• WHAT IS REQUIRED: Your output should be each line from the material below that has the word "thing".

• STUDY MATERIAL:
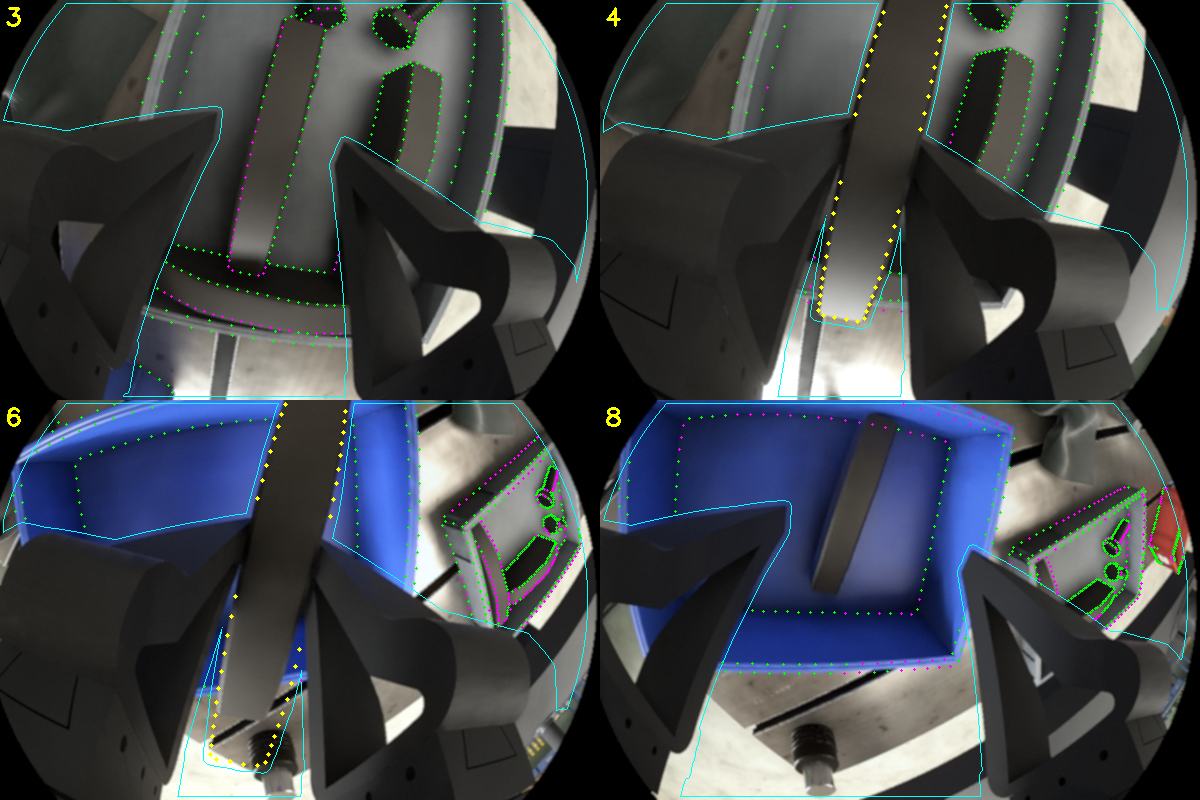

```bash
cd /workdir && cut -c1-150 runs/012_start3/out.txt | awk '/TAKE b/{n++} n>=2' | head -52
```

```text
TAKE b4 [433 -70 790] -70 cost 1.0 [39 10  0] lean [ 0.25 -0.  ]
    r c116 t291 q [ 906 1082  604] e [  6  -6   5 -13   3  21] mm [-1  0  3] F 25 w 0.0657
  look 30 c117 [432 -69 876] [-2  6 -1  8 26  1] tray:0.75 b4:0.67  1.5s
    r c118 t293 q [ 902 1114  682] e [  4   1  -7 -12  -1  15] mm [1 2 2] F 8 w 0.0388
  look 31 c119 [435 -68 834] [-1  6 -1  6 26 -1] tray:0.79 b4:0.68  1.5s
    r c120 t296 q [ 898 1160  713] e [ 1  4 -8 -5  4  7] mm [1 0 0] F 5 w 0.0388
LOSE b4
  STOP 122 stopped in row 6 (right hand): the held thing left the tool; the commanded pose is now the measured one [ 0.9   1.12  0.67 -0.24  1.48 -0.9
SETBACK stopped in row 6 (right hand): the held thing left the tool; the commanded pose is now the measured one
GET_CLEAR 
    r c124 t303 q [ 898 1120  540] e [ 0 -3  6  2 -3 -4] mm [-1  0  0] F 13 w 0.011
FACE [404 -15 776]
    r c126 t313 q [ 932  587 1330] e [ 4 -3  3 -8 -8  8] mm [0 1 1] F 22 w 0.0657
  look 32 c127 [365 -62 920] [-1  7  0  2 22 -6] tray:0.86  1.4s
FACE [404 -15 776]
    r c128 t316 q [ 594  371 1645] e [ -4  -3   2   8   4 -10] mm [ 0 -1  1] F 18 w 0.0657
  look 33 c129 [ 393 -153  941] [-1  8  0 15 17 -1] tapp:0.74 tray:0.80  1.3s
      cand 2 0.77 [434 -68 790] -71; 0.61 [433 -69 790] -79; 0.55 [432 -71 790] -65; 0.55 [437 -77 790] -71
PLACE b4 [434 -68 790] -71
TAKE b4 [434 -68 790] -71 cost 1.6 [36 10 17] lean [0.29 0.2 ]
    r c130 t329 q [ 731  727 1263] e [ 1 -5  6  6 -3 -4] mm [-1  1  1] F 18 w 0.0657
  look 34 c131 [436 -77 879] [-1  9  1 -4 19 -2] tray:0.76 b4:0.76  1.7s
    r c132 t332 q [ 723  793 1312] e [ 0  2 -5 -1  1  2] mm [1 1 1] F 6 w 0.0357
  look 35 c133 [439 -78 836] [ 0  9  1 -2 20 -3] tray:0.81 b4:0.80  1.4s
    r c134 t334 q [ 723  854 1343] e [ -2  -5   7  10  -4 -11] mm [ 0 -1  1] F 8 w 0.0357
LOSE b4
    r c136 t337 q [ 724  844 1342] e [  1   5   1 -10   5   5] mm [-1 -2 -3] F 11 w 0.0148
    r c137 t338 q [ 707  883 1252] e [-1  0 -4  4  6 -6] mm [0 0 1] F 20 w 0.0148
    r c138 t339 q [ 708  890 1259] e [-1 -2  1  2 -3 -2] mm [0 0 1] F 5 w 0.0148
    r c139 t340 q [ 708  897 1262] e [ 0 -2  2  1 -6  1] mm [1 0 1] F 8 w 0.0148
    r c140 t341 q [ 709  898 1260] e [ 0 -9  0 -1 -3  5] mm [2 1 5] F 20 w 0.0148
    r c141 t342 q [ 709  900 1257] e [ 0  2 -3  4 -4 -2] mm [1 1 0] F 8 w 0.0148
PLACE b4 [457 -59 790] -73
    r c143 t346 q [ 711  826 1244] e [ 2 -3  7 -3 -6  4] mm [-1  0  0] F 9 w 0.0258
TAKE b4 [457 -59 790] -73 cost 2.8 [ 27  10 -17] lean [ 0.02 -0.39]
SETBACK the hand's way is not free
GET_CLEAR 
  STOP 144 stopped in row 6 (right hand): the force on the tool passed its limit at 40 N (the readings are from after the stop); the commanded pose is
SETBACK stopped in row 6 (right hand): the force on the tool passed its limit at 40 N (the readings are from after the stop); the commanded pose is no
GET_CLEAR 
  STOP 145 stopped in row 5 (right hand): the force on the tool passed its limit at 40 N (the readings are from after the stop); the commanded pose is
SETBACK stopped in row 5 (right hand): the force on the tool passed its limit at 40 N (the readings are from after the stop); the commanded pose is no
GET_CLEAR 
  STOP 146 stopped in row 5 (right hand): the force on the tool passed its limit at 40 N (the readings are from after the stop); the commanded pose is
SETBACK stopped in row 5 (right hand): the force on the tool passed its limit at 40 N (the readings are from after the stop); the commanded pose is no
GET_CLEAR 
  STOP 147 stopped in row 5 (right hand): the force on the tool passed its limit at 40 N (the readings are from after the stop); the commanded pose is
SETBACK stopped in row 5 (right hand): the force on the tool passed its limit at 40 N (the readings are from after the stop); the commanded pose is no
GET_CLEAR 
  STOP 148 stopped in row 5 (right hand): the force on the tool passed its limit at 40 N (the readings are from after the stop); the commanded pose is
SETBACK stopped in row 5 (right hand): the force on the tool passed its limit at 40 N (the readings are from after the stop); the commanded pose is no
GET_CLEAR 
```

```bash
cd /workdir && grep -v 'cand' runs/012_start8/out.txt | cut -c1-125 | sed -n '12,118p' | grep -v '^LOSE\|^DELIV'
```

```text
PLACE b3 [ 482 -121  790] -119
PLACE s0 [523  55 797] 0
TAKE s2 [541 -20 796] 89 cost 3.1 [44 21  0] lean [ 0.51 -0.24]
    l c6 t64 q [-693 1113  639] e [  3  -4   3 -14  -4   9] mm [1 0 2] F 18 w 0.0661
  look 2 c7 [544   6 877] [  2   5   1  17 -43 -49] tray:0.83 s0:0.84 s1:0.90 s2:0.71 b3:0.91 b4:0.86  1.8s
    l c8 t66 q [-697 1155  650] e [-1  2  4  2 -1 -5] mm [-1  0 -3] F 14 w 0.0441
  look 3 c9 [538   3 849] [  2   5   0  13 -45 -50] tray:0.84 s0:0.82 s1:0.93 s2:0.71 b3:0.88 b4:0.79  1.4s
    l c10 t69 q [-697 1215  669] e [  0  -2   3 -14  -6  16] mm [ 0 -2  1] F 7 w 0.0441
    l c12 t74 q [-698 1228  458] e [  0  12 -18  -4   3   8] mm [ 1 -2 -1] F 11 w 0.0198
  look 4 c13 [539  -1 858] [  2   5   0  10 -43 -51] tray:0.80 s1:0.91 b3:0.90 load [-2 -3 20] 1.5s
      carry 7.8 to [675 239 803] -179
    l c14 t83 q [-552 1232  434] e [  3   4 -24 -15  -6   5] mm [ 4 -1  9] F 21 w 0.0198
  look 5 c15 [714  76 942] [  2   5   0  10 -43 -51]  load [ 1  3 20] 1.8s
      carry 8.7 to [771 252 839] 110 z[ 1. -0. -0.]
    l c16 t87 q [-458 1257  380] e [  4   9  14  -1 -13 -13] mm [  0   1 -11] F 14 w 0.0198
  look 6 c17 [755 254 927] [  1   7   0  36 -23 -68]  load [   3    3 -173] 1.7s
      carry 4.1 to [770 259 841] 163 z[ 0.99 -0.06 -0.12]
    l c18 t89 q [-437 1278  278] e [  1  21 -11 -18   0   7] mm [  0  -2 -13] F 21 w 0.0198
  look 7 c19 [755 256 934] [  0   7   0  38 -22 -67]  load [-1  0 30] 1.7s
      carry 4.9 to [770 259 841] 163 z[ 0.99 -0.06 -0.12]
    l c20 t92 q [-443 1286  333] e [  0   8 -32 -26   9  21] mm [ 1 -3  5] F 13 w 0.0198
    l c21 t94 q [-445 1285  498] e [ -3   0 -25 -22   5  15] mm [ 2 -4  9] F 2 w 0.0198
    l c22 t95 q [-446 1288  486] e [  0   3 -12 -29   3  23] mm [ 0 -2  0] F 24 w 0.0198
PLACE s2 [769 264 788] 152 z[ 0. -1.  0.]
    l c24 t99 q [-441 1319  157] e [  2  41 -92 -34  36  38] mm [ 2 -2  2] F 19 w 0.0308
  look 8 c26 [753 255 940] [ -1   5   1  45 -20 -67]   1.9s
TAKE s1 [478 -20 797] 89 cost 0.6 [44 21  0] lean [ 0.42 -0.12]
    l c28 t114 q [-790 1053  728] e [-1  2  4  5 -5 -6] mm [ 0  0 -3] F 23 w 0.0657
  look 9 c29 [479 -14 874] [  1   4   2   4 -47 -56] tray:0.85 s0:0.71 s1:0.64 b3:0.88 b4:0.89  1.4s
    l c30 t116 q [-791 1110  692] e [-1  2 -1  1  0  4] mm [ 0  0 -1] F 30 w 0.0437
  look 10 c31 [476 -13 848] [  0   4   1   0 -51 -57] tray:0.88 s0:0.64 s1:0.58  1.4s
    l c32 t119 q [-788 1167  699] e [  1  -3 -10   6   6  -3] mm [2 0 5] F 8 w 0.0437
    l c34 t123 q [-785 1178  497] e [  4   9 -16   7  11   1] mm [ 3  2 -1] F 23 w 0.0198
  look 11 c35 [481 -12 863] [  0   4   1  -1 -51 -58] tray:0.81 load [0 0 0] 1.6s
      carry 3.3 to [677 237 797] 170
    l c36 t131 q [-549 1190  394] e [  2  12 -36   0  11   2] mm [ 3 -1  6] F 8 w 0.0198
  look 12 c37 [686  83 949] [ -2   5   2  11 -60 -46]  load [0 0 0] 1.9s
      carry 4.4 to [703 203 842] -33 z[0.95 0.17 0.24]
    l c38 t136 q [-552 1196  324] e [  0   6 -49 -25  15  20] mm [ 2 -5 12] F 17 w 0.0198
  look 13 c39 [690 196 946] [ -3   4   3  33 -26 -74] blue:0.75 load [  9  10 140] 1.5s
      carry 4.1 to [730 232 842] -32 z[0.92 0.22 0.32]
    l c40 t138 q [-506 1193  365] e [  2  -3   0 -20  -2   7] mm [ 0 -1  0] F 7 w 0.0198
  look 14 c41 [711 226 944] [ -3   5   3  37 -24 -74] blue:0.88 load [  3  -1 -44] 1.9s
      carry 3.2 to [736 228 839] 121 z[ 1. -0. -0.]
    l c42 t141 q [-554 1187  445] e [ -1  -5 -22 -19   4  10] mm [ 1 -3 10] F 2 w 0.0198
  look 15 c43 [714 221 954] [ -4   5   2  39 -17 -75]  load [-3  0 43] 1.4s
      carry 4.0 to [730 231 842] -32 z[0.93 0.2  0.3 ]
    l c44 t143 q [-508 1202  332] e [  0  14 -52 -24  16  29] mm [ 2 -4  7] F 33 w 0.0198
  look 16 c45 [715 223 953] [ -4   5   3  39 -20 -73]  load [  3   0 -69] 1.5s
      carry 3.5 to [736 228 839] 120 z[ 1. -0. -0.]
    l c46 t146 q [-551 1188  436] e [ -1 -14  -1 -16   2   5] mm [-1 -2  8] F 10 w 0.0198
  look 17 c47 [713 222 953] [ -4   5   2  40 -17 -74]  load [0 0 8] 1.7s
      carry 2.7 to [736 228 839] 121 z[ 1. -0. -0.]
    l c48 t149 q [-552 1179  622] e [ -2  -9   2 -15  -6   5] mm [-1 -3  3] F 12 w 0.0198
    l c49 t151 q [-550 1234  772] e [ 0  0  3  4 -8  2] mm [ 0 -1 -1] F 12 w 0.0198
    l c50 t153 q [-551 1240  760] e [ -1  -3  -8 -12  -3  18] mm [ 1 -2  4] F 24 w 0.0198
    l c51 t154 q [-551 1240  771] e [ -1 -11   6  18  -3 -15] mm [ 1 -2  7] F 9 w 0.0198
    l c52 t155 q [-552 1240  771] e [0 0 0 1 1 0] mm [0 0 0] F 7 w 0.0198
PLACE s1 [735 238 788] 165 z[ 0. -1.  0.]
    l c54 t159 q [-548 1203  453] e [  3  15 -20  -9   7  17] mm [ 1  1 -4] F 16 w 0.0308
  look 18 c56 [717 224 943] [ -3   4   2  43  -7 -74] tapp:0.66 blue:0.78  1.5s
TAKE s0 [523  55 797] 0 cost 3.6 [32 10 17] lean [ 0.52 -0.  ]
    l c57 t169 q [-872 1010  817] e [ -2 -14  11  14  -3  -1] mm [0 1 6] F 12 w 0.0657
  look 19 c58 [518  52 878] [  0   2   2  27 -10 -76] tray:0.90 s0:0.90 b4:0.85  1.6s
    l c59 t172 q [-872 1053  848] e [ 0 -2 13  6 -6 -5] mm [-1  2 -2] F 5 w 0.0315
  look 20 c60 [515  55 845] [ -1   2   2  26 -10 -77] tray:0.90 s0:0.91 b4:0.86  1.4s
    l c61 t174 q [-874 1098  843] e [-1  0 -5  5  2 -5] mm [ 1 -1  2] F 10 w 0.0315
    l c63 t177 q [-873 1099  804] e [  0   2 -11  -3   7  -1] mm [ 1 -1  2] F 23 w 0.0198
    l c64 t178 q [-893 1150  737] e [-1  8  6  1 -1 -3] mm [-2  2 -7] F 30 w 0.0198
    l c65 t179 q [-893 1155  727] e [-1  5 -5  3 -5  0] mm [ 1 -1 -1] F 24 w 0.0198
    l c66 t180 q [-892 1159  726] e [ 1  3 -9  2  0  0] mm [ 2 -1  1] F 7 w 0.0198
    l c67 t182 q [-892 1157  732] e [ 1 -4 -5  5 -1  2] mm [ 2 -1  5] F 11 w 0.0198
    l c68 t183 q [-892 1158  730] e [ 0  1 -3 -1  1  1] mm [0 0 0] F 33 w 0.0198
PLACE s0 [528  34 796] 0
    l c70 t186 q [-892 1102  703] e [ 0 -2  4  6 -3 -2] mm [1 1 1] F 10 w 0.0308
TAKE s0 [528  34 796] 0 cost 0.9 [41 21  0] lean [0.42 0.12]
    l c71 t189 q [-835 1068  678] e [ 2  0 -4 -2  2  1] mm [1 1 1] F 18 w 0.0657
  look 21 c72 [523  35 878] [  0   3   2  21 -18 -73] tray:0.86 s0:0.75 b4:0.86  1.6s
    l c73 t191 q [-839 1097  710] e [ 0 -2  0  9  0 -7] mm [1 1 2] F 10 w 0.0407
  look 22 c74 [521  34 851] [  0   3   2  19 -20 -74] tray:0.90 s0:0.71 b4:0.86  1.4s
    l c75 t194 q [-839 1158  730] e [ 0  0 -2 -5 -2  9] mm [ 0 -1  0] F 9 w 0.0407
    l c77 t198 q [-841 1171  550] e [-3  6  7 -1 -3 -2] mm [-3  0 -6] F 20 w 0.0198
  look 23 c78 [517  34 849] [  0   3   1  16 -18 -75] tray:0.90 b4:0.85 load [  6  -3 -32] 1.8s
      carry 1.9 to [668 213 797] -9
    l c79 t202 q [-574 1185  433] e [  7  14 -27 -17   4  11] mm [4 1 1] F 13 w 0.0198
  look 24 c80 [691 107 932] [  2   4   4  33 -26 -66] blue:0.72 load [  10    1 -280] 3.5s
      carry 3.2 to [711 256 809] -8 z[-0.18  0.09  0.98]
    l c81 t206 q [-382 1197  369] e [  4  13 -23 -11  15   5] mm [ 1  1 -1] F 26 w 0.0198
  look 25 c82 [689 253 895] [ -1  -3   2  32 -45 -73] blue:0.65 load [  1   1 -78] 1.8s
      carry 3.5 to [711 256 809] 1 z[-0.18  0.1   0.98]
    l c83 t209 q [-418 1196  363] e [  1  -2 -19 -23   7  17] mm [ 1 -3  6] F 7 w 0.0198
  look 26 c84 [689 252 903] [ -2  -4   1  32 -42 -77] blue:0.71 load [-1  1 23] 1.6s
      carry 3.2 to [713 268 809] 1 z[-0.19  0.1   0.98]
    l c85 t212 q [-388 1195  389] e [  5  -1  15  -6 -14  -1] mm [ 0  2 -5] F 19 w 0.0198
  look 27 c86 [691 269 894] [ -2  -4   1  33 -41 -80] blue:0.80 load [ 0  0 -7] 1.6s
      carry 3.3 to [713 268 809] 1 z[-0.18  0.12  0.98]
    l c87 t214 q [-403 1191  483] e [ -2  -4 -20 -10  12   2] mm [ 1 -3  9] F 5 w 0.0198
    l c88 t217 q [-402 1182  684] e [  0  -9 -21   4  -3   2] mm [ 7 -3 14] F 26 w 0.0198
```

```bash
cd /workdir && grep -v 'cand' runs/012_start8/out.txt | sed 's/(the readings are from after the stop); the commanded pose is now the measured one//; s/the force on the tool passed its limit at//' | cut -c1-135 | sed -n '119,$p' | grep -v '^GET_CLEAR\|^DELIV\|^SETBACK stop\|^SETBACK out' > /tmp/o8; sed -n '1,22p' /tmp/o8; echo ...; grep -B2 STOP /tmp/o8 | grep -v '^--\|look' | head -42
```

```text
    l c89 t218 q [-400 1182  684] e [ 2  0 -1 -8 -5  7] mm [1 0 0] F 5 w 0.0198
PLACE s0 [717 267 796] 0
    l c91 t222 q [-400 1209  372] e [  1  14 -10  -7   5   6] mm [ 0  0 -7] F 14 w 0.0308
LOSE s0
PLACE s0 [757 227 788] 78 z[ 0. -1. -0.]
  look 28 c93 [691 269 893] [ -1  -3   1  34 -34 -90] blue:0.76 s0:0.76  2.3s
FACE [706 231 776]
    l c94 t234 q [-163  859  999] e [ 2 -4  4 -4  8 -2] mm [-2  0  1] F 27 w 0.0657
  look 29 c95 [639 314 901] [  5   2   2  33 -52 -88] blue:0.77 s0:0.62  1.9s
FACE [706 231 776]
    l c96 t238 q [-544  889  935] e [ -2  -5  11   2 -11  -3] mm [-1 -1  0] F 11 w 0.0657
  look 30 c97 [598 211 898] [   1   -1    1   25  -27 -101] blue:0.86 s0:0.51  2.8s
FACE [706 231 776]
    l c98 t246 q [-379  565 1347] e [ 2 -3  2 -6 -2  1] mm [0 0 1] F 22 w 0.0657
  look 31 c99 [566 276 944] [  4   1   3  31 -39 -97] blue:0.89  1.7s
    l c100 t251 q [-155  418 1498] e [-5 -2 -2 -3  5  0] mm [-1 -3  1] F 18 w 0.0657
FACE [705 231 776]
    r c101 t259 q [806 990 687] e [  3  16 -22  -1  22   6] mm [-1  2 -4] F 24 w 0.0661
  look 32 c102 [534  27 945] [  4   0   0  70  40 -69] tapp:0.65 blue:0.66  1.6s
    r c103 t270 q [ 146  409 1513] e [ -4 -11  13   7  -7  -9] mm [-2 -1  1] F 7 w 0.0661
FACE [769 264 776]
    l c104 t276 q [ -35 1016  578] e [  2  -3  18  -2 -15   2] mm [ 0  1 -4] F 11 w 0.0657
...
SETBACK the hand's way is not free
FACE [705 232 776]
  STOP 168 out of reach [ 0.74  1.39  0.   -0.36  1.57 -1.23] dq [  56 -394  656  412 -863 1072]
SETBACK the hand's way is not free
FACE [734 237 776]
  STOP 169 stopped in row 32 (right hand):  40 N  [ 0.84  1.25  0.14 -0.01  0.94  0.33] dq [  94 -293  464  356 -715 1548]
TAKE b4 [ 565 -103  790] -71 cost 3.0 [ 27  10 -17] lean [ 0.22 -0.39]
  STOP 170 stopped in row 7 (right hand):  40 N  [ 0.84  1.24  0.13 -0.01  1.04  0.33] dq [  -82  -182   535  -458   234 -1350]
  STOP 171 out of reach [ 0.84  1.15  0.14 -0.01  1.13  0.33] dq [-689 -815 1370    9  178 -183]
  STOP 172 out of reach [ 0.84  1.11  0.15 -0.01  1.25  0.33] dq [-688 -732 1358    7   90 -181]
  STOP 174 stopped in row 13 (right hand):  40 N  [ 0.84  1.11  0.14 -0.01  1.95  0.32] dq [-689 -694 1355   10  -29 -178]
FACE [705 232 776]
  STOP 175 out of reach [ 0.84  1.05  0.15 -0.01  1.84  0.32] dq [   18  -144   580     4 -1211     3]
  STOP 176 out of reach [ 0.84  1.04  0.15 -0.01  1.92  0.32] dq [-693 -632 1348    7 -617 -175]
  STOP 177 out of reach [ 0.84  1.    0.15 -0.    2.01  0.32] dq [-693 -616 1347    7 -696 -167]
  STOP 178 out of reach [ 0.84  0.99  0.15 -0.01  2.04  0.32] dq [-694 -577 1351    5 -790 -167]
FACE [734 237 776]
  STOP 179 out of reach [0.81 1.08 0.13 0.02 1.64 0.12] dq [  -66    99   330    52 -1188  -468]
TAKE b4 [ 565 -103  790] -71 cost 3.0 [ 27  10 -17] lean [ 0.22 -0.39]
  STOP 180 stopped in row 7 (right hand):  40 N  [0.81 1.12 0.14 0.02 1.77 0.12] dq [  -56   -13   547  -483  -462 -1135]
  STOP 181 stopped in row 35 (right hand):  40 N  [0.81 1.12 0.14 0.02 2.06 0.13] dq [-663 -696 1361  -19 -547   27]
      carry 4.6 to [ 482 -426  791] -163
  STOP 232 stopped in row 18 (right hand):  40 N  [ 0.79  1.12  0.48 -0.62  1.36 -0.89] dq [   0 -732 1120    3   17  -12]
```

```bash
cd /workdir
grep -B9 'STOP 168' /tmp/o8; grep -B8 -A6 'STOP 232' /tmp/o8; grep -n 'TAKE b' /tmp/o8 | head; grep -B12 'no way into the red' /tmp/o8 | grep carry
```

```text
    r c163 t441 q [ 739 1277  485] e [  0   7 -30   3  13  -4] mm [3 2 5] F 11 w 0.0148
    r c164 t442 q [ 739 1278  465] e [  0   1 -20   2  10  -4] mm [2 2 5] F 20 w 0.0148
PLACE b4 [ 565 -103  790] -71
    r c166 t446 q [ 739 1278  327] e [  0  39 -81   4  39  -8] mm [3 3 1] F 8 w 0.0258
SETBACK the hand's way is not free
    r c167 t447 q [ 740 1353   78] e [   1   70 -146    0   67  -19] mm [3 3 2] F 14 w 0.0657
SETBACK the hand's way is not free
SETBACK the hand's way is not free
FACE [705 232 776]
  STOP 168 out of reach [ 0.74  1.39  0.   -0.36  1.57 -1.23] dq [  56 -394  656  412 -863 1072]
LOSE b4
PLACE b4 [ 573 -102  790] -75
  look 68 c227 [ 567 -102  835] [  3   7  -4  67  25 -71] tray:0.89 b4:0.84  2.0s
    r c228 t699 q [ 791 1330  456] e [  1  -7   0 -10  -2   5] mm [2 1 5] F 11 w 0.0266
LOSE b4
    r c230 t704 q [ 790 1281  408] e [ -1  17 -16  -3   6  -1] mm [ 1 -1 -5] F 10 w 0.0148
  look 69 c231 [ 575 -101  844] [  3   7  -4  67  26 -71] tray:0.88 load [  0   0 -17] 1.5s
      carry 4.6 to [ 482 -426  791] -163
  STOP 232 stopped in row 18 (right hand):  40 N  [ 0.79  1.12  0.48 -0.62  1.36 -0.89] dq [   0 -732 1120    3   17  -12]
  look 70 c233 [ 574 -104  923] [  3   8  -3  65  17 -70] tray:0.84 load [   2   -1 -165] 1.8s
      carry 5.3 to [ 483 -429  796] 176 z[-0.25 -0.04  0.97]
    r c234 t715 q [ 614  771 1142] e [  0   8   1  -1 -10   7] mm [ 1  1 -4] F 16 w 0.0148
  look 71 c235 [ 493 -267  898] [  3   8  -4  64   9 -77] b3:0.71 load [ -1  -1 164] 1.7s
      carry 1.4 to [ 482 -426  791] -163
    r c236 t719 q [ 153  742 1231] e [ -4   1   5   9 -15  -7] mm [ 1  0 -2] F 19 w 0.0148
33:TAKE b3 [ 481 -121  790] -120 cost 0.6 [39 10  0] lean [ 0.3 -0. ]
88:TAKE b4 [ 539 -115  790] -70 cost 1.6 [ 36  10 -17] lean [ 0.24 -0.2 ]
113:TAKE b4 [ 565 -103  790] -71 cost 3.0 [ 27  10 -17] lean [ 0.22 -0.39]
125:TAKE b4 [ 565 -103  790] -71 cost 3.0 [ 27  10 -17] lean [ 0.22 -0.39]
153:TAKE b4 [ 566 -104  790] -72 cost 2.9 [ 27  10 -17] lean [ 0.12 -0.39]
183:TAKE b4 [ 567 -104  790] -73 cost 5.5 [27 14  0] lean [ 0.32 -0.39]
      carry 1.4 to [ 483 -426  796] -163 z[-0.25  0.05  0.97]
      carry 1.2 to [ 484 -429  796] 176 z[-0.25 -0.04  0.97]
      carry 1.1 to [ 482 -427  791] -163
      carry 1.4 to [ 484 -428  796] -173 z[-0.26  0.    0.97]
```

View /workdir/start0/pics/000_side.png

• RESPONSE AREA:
  STOP 122 stopped in row 6 (right hand): the held thing left the tool; the commanded pose is now the measured one [ 0.9   1.12  0.67 -0.24  1.48 -0.9
SETBACK stopped in row 6 (right hand): the held thing left the tool; the commanded pose is now the measured one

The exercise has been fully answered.